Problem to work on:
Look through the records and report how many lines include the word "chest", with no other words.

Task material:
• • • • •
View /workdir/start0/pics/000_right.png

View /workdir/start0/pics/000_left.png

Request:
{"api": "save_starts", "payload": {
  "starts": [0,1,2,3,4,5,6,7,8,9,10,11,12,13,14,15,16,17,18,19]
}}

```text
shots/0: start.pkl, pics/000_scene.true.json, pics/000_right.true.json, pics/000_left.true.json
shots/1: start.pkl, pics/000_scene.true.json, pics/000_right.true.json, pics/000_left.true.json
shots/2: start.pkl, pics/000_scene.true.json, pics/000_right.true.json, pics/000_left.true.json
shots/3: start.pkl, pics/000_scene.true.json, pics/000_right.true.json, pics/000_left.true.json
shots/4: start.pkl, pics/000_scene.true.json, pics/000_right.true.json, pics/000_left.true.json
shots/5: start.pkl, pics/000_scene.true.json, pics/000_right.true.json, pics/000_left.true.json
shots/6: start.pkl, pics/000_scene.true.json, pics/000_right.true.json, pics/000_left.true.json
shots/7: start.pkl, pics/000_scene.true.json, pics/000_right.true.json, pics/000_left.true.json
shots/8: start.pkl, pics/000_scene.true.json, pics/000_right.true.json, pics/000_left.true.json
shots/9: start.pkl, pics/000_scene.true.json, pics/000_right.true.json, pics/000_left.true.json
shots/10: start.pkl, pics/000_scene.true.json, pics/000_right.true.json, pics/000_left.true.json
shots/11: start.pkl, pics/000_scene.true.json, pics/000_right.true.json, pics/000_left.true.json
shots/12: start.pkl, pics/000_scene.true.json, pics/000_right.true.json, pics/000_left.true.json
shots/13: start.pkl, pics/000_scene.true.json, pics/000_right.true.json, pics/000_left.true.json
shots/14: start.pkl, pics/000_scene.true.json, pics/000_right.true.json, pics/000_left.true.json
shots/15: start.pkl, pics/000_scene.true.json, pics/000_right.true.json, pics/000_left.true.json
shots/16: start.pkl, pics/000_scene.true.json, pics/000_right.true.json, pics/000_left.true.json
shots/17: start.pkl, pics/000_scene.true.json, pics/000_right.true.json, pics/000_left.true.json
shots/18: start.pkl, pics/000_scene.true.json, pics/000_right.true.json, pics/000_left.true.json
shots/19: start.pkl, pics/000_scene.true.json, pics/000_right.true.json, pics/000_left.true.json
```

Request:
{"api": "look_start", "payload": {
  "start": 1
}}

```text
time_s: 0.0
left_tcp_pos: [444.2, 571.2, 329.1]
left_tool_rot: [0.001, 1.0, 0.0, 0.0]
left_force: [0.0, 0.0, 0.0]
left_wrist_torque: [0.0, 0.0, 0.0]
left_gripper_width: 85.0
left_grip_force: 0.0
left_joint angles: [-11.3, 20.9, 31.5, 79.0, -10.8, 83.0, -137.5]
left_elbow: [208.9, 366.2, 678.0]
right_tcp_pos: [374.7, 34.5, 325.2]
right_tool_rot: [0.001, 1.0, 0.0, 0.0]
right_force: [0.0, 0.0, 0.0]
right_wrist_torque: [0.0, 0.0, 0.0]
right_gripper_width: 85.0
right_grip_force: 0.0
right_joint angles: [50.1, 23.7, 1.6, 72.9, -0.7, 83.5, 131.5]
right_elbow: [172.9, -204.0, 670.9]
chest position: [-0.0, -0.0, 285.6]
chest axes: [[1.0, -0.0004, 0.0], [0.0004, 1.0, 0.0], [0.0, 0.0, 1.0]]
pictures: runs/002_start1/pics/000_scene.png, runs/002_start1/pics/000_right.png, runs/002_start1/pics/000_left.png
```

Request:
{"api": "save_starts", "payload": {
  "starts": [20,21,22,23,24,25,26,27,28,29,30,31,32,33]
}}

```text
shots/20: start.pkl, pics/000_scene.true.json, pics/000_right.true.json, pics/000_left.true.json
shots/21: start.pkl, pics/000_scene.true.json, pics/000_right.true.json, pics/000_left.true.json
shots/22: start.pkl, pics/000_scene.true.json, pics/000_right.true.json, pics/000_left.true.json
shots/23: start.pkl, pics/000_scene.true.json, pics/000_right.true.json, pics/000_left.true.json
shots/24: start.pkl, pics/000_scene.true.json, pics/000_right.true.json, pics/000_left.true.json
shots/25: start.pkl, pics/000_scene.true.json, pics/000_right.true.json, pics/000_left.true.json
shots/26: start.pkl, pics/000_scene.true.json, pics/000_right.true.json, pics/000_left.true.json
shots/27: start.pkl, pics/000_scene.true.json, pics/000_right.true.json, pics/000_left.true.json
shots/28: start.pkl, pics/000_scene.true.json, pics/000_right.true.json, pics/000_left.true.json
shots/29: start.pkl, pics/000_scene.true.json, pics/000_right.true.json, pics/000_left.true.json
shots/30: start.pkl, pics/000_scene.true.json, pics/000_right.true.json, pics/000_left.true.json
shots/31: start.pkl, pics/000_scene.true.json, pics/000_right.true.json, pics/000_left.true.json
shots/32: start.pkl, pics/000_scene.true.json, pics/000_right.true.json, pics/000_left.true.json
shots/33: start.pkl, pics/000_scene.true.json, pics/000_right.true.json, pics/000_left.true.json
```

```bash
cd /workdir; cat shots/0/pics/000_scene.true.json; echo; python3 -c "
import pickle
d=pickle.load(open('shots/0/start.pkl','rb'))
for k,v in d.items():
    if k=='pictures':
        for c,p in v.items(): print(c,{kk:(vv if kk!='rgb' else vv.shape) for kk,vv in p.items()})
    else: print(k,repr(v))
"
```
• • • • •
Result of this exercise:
2